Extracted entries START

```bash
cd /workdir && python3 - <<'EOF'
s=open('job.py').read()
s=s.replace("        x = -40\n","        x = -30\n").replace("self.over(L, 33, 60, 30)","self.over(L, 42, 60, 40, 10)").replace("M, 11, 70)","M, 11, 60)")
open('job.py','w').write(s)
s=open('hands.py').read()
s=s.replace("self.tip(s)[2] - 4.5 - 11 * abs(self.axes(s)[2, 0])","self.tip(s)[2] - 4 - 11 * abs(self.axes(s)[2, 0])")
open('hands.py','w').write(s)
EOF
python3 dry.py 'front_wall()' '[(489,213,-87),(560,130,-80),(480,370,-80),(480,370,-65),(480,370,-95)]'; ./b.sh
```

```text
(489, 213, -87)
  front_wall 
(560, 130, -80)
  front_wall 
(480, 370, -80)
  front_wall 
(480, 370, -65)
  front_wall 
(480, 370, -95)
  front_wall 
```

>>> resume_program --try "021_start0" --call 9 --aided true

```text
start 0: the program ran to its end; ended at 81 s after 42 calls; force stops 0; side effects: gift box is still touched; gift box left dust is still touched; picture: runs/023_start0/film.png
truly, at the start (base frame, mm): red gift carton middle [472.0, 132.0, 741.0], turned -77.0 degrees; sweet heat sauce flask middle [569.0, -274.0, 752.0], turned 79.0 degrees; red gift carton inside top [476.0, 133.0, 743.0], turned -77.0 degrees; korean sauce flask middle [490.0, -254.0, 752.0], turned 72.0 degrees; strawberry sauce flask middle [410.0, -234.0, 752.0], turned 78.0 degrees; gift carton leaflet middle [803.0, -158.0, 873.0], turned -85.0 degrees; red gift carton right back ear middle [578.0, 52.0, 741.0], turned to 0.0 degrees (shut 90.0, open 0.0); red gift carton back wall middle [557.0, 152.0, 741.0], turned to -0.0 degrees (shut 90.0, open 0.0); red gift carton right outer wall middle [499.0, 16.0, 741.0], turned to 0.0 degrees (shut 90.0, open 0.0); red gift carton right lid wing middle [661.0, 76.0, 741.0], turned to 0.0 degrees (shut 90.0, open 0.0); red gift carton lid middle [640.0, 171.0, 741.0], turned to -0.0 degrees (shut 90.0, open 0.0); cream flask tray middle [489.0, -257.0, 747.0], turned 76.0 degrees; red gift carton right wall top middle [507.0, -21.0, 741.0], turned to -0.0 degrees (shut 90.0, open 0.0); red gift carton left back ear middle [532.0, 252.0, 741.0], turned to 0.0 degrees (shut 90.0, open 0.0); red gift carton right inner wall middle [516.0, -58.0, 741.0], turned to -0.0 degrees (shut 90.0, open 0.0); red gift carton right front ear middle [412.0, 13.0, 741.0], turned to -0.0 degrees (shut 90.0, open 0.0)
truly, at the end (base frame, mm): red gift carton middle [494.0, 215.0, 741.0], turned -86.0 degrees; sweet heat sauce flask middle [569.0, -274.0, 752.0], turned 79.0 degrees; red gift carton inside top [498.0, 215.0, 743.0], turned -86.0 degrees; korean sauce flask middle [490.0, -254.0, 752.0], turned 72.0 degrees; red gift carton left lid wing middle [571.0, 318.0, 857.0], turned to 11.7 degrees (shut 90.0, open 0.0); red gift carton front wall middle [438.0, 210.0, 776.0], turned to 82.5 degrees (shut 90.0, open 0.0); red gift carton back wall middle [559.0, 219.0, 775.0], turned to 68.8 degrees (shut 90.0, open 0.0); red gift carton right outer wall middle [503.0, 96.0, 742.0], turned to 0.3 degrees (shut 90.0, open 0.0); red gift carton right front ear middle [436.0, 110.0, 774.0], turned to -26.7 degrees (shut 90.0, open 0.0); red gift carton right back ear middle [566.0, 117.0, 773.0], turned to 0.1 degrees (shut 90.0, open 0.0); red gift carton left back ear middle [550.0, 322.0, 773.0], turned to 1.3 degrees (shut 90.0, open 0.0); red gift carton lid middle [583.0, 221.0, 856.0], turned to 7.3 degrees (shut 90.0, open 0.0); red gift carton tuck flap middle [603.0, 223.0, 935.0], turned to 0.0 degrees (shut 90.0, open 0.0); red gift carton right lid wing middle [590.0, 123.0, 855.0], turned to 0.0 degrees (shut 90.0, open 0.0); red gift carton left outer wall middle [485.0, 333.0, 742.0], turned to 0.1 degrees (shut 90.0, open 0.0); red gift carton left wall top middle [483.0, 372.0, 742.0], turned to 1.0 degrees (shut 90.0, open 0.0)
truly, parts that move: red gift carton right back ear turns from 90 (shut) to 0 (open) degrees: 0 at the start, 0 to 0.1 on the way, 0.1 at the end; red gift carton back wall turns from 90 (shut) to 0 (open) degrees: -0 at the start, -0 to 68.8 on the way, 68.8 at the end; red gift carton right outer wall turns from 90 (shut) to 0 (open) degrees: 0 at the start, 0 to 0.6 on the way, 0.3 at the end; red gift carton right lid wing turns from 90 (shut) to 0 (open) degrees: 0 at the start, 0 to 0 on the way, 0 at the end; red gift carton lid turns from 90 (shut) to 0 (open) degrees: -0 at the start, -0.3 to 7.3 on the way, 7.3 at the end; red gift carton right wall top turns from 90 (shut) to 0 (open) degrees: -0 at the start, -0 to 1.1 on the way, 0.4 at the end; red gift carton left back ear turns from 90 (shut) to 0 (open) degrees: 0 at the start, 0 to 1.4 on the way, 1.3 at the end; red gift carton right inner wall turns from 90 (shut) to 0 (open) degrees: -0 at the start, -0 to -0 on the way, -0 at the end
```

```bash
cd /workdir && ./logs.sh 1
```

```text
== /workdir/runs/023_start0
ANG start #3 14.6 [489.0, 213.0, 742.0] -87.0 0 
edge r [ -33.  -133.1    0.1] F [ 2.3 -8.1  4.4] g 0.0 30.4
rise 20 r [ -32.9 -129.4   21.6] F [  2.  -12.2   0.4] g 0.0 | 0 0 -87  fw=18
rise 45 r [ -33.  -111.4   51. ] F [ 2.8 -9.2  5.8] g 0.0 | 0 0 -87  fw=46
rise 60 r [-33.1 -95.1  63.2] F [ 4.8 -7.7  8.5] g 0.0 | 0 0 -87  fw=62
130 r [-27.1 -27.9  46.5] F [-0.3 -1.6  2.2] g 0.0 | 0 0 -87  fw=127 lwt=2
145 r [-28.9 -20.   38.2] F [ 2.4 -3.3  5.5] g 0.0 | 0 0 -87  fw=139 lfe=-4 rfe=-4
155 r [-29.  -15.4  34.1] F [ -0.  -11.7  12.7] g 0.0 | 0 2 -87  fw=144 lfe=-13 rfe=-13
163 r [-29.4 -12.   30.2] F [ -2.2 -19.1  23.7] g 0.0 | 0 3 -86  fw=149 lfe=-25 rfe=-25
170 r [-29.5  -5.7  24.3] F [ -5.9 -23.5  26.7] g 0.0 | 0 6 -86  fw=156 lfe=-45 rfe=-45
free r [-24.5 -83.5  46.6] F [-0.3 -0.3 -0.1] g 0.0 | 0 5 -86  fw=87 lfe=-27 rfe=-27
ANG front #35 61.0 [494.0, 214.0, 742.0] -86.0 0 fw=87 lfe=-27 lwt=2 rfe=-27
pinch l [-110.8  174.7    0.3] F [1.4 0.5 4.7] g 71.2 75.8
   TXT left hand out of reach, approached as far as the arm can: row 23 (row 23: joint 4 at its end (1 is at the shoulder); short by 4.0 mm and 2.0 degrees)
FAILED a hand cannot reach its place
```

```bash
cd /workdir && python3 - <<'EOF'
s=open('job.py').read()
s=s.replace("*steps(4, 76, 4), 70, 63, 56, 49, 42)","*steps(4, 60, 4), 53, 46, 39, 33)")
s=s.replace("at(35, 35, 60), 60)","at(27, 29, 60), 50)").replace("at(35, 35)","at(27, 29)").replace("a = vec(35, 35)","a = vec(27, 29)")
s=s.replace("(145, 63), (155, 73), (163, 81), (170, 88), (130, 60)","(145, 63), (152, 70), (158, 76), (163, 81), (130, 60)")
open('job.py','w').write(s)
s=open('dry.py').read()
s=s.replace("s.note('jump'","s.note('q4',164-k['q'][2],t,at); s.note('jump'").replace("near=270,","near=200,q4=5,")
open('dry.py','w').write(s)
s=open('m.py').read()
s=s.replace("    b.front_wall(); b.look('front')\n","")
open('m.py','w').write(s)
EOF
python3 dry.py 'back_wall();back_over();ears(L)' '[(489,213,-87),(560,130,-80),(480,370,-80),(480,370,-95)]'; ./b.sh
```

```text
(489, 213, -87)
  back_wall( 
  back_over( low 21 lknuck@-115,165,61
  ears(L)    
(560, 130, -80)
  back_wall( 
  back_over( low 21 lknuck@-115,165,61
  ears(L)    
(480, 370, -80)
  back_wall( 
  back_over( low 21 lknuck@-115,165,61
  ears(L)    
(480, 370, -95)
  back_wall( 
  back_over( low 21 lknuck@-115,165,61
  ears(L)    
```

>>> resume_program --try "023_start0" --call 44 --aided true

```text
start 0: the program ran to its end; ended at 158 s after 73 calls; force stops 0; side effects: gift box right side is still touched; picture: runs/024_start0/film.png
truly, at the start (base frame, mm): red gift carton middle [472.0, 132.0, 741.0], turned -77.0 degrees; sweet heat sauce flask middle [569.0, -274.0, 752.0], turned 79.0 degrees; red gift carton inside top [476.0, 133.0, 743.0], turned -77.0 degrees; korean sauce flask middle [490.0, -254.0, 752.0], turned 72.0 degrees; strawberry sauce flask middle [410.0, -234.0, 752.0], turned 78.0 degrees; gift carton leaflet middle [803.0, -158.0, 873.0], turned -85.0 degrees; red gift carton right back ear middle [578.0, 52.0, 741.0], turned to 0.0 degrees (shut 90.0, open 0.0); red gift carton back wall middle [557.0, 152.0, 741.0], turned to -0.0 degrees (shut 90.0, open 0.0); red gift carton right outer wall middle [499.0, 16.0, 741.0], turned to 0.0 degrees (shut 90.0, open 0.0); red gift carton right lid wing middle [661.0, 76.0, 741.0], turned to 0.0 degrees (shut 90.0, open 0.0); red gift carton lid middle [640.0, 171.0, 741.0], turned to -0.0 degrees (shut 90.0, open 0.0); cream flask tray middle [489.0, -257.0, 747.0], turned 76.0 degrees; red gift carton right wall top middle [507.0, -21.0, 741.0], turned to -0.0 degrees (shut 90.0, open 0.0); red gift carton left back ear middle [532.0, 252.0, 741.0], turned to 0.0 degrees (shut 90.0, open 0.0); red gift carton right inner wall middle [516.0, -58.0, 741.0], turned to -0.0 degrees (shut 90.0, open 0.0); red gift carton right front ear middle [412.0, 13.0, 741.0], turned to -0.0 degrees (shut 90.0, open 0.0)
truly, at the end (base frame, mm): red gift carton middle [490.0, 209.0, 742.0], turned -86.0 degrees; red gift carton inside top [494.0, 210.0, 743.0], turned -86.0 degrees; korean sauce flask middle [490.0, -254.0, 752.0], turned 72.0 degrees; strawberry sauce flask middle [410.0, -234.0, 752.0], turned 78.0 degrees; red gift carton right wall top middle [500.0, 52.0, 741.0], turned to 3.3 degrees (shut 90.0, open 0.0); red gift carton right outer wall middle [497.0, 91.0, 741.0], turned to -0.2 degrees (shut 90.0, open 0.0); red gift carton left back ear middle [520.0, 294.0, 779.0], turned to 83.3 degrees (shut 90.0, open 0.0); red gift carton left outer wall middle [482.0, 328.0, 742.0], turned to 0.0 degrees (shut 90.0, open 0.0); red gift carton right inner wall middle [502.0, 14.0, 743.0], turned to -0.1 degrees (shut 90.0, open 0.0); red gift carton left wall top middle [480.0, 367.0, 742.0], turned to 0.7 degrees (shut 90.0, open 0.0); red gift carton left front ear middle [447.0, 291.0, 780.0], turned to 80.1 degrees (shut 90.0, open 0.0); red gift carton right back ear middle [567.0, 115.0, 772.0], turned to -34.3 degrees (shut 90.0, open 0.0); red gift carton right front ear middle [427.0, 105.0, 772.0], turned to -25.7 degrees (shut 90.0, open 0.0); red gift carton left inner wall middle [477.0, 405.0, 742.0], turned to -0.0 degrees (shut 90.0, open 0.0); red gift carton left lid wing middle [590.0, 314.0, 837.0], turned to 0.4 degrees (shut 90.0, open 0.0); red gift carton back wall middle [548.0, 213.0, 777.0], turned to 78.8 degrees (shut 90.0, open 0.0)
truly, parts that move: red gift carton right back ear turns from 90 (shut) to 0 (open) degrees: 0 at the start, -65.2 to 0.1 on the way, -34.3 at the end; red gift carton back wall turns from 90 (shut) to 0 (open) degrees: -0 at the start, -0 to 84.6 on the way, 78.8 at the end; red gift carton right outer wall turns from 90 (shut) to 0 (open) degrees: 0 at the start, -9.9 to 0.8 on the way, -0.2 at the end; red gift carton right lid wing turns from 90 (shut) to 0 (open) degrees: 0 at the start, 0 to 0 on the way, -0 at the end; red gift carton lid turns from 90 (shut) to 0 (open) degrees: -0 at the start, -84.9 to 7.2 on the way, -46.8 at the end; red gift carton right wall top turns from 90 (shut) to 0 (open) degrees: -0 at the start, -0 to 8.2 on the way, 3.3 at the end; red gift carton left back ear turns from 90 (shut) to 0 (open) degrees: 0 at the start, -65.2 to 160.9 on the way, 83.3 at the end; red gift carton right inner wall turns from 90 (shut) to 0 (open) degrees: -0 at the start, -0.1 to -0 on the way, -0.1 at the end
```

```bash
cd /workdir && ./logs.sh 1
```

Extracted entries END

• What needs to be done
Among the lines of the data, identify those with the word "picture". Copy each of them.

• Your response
start 0: the program ran to its end; ended at 81 s after 42 calls; force stops 0; side effects: gift box is still touched; gift box left dust is still touched; picture: runs/023_start0/film.png
start 0: the program ran to its end; ended at 158 s after 73 calls; force stops 0; side effects: gift box right side is still touched; picture: runs/024_start0/film.png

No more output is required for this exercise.